Schon im Vietnamkrieg setzten die amerikanischen „Psy-Ops“ Töne als militärische Waffe ein. In Sung Tieus „No Gods, No Masters“ wird als einer von vier Audio-Kanälen das „Ghost Tape No. 10“ ausgestrahlt, das Vietcong-Kämpfer verunsichern sollte. So verschwimmen die Töne in „Magical Soup“ zu einem Narrativ, das immer auch politische Dimensionen hat. Buchstäblich: Die Lautsprecher hallen ineinander. Aufgrund der Pandemievorschriften wurde das Einsetzen von Kopfhörern unmöglich. Das ist besonders schade, wenn etwa Douglas Gordon auf einem Teppichläufer liegend Lou Reed und The Velvet Underground singt, einen Walkman auf den Ohren, und Besucherinnen und Besucher es ihm auf dem selben, davor drapierten Teppich nicht gleich tun können.

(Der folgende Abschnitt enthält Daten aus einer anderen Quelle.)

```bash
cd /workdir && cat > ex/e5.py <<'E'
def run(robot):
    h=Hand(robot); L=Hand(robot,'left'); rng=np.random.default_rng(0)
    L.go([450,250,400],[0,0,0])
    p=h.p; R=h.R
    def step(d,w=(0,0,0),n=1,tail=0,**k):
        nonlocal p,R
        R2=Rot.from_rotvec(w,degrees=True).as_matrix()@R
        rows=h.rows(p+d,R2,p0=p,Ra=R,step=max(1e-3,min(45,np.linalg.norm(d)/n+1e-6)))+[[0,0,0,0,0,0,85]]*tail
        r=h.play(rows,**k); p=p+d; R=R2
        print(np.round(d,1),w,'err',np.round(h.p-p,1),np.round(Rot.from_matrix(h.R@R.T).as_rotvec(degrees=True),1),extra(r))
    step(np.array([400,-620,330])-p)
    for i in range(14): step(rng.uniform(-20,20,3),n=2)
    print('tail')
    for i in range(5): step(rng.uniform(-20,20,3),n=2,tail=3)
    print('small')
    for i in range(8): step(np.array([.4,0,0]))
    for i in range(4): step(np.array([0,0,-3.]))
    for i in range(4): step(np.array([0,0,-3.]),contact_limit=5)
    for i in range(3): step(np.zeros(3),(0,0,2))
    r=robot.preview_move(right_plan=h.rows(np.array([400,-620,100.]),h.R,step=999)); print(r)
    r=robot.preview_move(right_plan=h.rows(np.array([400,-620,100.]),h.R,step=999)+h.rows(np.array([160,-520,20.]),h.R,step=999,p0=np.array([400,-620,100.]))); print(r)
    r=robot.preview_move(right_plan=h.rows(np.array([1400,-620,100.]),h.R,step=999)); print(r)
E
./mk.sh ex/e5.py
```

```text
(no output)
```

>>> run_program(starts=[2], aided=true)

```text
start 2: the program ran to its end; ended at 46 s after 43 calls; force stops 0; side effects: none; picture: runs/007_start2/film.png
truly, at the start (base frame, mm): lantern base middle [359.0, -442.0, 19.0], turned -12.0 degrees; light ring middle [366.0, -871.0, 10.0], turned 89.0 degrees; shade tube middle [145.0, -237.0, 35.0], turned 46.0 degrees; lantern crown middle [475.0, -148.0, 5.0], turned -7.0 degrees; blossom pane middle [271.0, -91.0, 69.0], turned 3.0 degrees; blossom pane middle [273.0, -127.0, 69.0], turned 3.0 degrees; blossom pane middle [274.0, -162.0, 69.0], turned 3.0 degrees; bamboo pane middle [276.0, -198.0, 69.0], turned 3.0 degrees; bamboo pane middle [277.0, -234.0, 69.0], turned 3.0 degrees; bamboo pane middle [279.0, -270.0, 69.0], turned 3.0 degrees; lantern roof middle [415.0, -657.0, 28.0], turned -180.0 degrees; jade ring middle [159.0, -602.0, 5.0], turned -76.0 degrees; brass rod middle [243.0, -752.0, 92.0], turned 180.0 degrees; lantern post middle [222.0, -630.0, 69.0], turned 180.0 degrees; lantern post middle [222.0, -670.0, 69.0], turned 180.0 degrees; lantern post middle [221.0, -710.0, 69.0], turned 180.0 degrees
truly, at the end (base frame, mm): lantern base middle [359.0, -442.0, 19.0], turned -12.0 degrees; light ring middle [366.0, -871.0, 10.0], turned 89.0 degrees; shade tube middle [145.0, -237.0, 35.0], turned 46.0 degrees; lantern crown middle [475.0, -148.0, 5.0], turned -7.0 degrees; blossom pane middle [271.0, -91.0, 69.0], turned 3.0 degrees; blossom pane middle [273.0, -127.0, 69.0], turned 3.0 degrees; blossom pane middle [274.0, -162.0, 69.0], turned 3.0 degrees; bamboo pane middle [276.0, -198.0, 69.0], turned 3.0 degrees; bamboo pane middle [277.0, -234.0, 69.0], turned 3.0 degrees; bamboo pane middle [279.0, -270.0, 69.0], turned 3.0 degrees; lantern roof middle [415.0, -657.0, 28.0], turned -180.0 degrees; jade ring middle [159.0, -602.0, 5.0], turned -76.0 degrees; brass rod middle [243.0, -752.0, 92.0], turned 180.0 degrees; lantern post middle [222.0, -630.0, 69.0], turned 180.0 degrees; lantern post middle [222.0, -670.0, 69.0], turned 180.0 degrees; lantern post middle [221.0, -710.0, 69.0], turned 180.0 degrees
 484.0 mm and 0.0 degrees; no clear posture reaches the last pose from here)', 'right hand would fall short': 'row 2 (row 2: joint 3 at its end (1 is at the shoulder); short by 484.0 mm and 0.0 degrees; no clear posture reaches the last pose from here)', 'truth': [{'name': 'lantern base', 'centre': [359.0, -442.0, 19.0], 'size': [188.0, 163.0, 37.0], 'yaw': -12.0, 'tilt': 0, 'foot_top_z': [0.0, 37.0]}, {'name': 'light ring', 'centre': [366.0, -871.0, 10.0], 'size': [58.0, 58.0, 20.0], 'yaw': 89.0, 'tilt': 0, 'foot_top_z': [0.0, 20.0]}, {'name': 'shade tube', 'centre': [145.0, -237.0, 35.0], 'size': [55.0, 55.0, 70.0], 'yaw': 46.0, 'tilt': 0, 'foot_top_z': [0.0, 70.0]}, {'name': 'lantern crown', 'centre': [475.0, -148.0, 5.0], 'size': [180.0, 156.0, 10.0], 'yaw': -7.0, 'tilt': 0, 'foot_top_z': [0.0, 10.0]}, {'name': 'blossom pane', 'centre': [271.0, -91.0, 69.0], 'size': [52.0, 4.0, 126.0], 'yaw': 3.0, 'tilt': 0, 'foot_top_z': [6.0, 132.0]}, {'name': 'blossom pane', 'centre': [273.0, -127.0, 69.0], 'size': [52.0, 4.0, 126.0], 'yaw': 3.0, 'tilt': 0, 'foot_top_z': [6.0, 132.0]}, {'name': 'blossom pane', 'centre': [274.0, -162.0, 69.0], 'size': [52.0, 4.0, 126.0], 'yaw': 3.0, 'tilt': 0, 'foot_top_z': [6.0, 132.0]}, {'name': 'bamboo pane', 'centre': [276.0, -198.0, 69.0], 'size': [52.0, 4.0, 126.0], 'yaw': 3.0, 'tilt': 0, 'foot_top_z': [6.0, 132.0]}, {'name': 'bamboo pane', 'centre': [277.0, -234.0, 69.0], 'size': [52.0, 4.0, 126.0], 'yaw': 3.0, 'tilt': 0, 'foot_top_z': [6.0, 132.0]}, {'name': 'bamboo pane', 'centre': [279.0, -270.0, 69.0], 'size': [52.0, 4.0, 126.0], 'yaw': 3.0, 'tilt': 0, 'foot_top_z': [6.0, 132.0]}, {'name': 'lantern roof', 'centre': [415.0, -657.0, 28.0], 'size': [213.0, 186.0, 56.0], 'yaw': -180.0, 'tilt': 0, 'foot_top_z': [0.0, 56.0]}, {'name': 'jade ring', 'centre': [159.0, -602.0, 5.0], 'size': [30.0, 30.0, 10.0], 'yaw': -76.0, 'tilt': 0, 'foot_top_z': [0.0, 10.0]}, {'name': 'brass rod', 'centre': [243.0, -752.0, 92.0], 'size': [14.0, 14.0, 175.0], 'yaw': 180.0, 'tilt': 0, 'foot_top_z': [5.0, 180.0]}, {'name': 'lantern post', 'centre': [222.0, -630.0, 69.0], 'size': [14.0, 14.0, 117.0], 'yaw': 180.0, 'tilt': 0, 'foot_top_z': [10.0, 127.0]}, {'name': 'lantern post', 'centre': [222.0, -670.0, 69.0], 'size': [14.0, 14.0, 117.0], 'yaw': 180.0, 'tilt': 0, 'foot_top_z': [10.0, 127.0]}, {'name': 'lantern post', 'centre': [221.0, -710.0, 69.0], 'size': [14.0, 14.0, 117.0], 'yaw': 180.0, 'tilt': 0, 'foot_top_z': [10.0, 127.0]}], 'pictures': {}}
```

Dieser Kaninchenbau ist sehr verästelt. Das geht nicht nur auf die lange Gesamtspielzeit der Videoarbeiten zurück, sondern auch auf die kuratorische Arbeit: So fand das Team um Gebbers etwa im Zuge der Recherchen in den Manuals der Künstler und den Archiven heraus, dass eine bereits seit Jahren im Museum gezeigte Installation von Nam June Paik ursprünglich in einer anderen Vitrine vorgesehen war. Für die Ausstellung versetzte es „I Never Read Wittgenstein (I Never Understood Wittgenstein)“ in den Originalzustand. „Aber natürlich hatte Paik Wittgenstein verstanden“, sagt die Kuratorin angesichts des Titels.

Nicht alle ausgestellten Werke sind zeitbasiert, und nicht alle haben einen eigenen Sound. Sie müssen mit dem auskommen, der von anderen herüberstrahlt. Und mit der Vorstellung. Die für den Turner-Preis nominierte UdK-Professorin Nicole Wermers kreierte mit ihrer Installation „The Violet Revs“ gar eine fiktive, unsichtbare Frauen-Bikergang, indem sie Lederjacken mit billigen Stapelstühlen zu einer Szene zusammenführte. Es scheint, als wären die Besitzerinnen, die offensichtlich Megadeth und Fuchsschweife gut finden, zum Rauchen vor die Tür gegangen.

Währenddessen wird nebenan Wagners „Parsifal“ zum Besten gegeben. Für all diese Polyvalenzen ist es hilfreich, einige Vorurteile an der Garderobe zu lassen. Dann darf dieser Abgesang überreich statt schief gesungen sein: Weniger schön als interessant, voller Widersprüche, aber sehr intensiv.

Auf Nachfrage erzählt Gabriele Knapstein, seit vier Jahren Leiterin des Hamburger Bahnhofs, dass man nicht daran geglaubt habe, jemand könne dem Museum mit den Rieck-Hallen den Boden entziehen. Dass momentan dennoch die Weichen so gestellt sind, dieses Vertrauen in die Zukunft des Museum zu enttäuschen, ist tieftraurig. „Magical Soup“ lädt mit melancholischem Glanz dazu ein zu vermissen, was hier nicht mehr passieren wird.